I had been trying to be Dutch all day. Well, there's no point being English is there? England aren't at Euro 2008. So I thought I'd try and support somebody else and see how that feels. To be frank, I wouldn't have wanted to go to the tournament if England had been in it. I've followed England abroad and it's not much fun. I covered the World Cup in France in 1998 and had a miserable time.
Wherever I went it was great - until the England fans turned up to drink themselves into oblivion and fight running battles with the local youths. I was cowering at the back of a darkened café when England went out to Argentina. My quiet cheers of relief could not be heard over the sound of breaking glass all down the street.
Euro 2008 seemed the perfect opportunity to watch football without being ashamed of my nationality or in fear of my life. The Dutch team, and their exuberant fans, have lit up the tournament. There is a groundswell of English support for Holland. Jon Gledstone, a designer who lived in Amsterdam for a while, launched the “Just Go Dutch” campaign with a funny website that earned him an invitation to the Dutch embassy in London, where he was awarded an honorary “Van” prefix to his surname. He supports Holland because they regularly underperform in tournaments like us. “And they play well. I guess that's different to us.” A poll by another national newspaper found that a majority of English football fans are supporting the Dutch.
Some websites in the Netherlands have said that they don't want our support because of our hooligans.
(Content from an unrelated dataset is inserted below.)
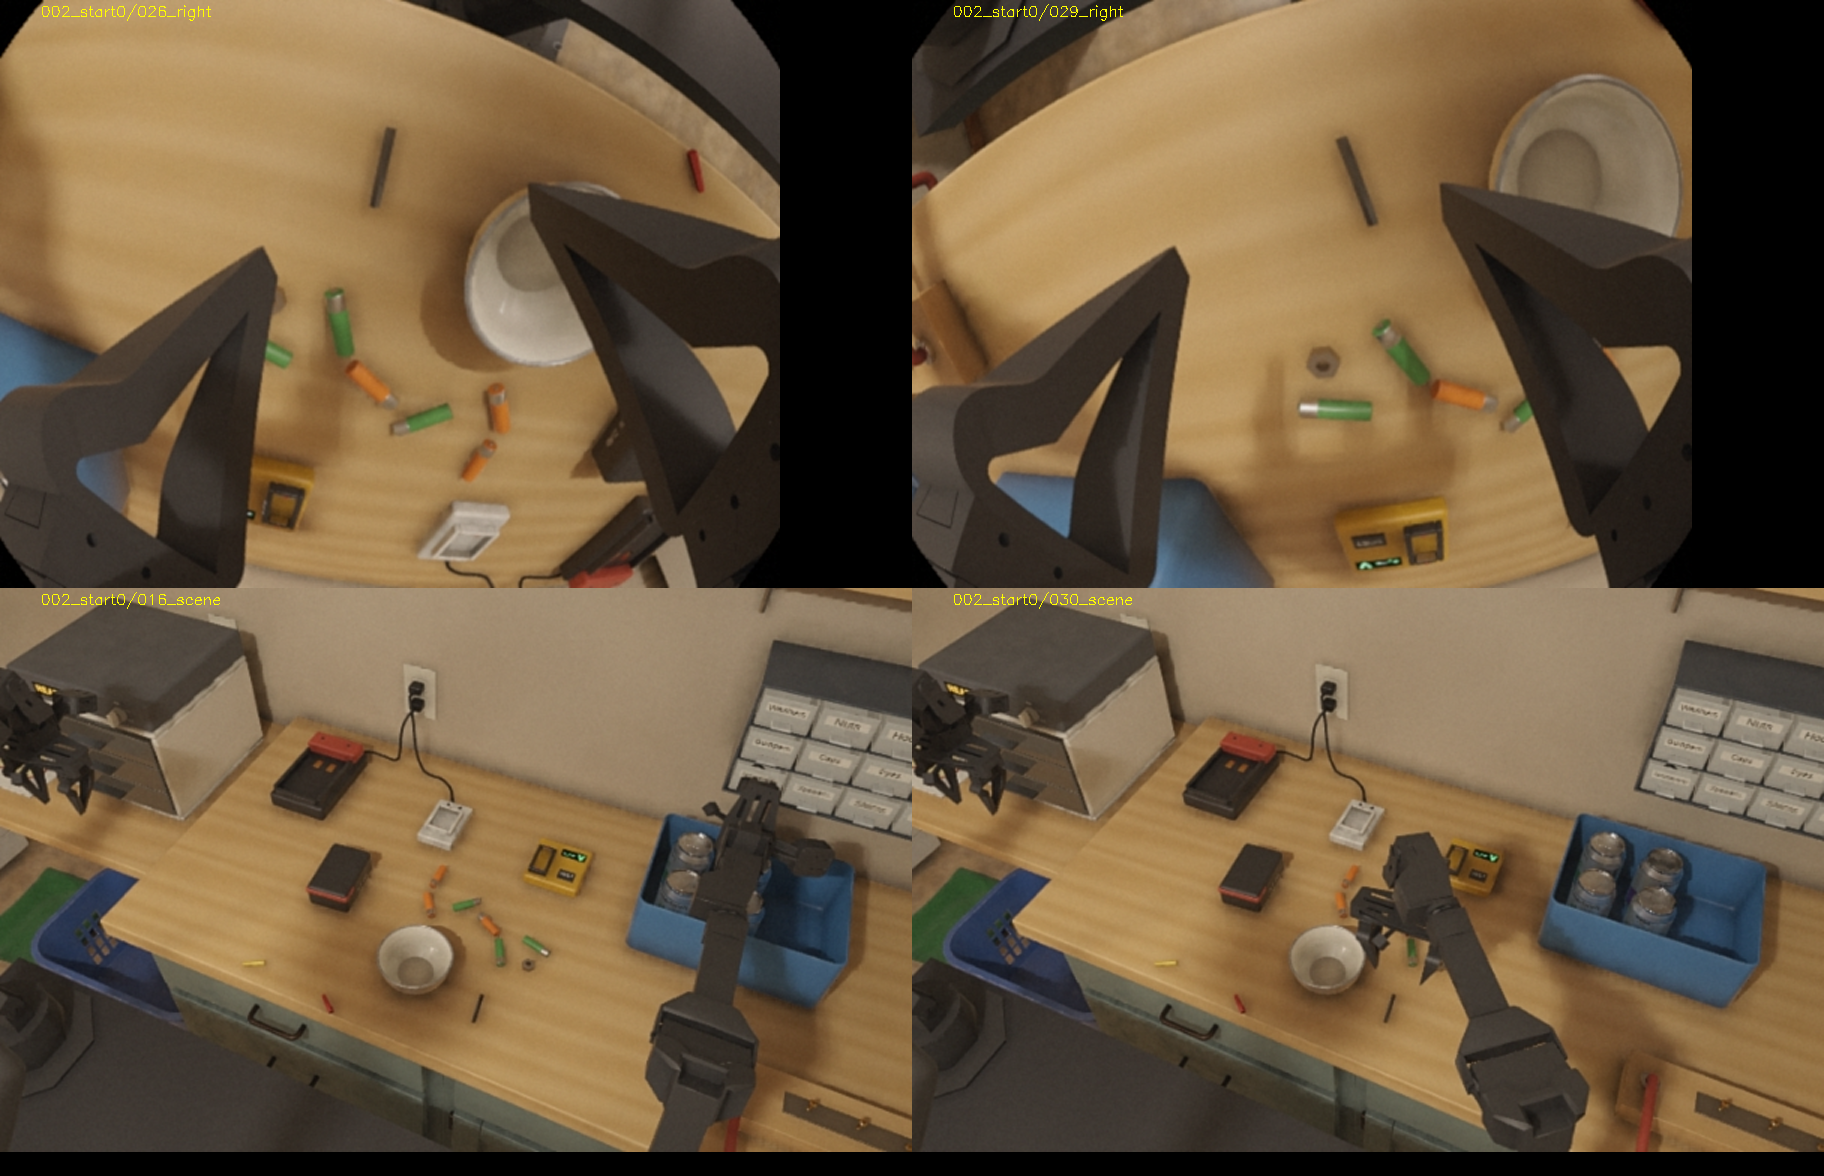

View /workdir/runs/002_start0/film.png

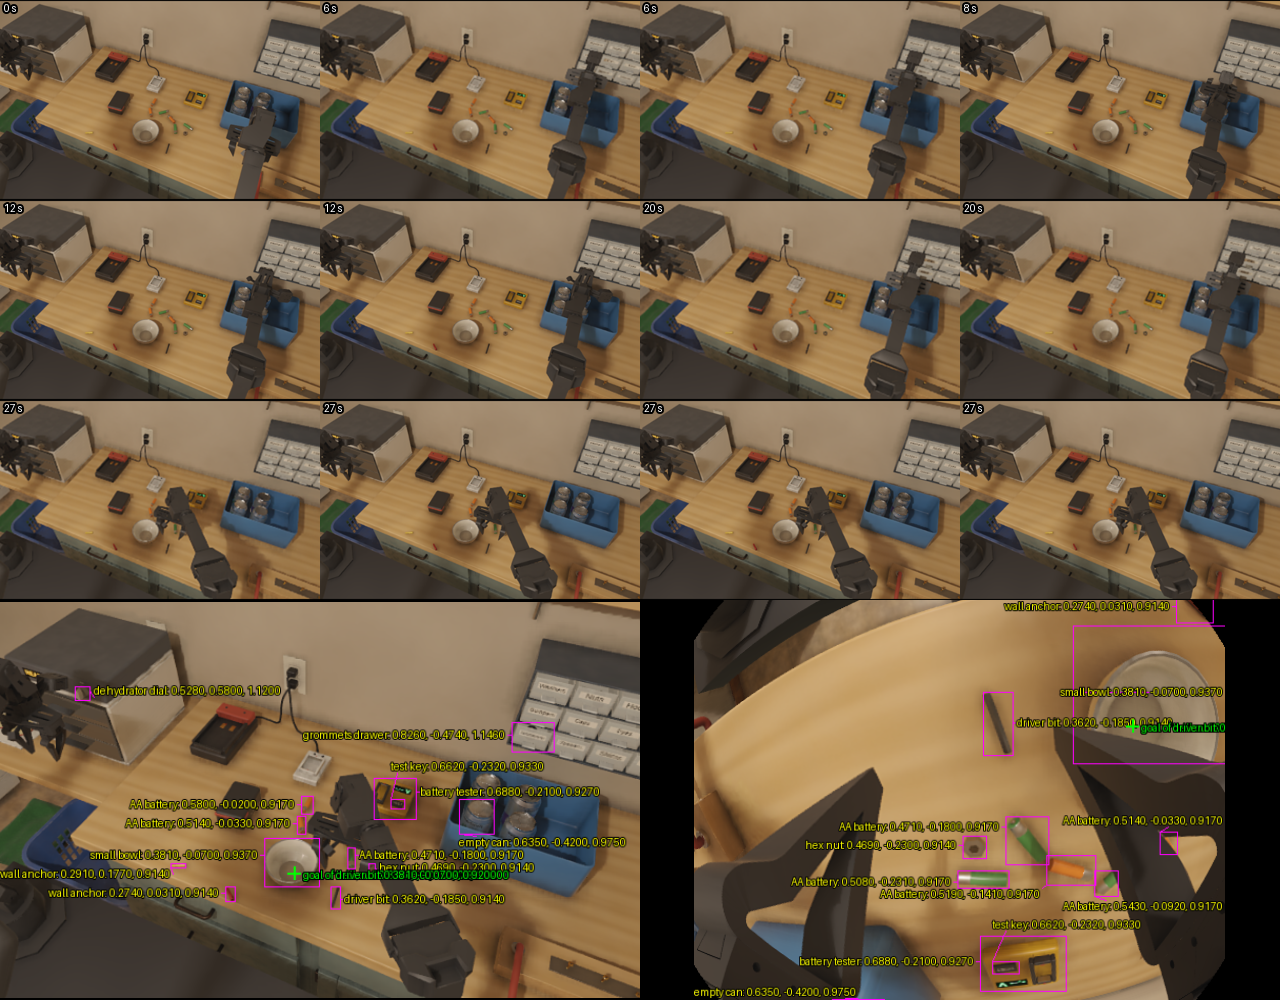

But a spokesman for the Dutch embassy said that I would be welcome to join the Oranje order. “Dutch people are really proud and happy with English fans saying they support our guys.” His advice: “Wear orange. The crazier the better.”
In Bern, where Holland has been playing, a large Dutchman called Albert Vrijs, listens as I explain that I have no team to support. Could I be a Dutchman? “Ja! Fantastic.” He says that the Dutch and the English have things in common. “We are a bit up and down. And we are not good at penalties.” I feel we are bonding already. Could he tell me how to be more Dutch? “We're a little bit crazy. We work very hard, then we go nuts for a while. Then go back to work.” He looks me up and down. “You need to be orange!” I go to a fan stall and buy a Holland T-shirt and baseball cap. Vrijs then donates his own orange wig to the cause, pulling it down over my cap. “Ja! Fantastic!”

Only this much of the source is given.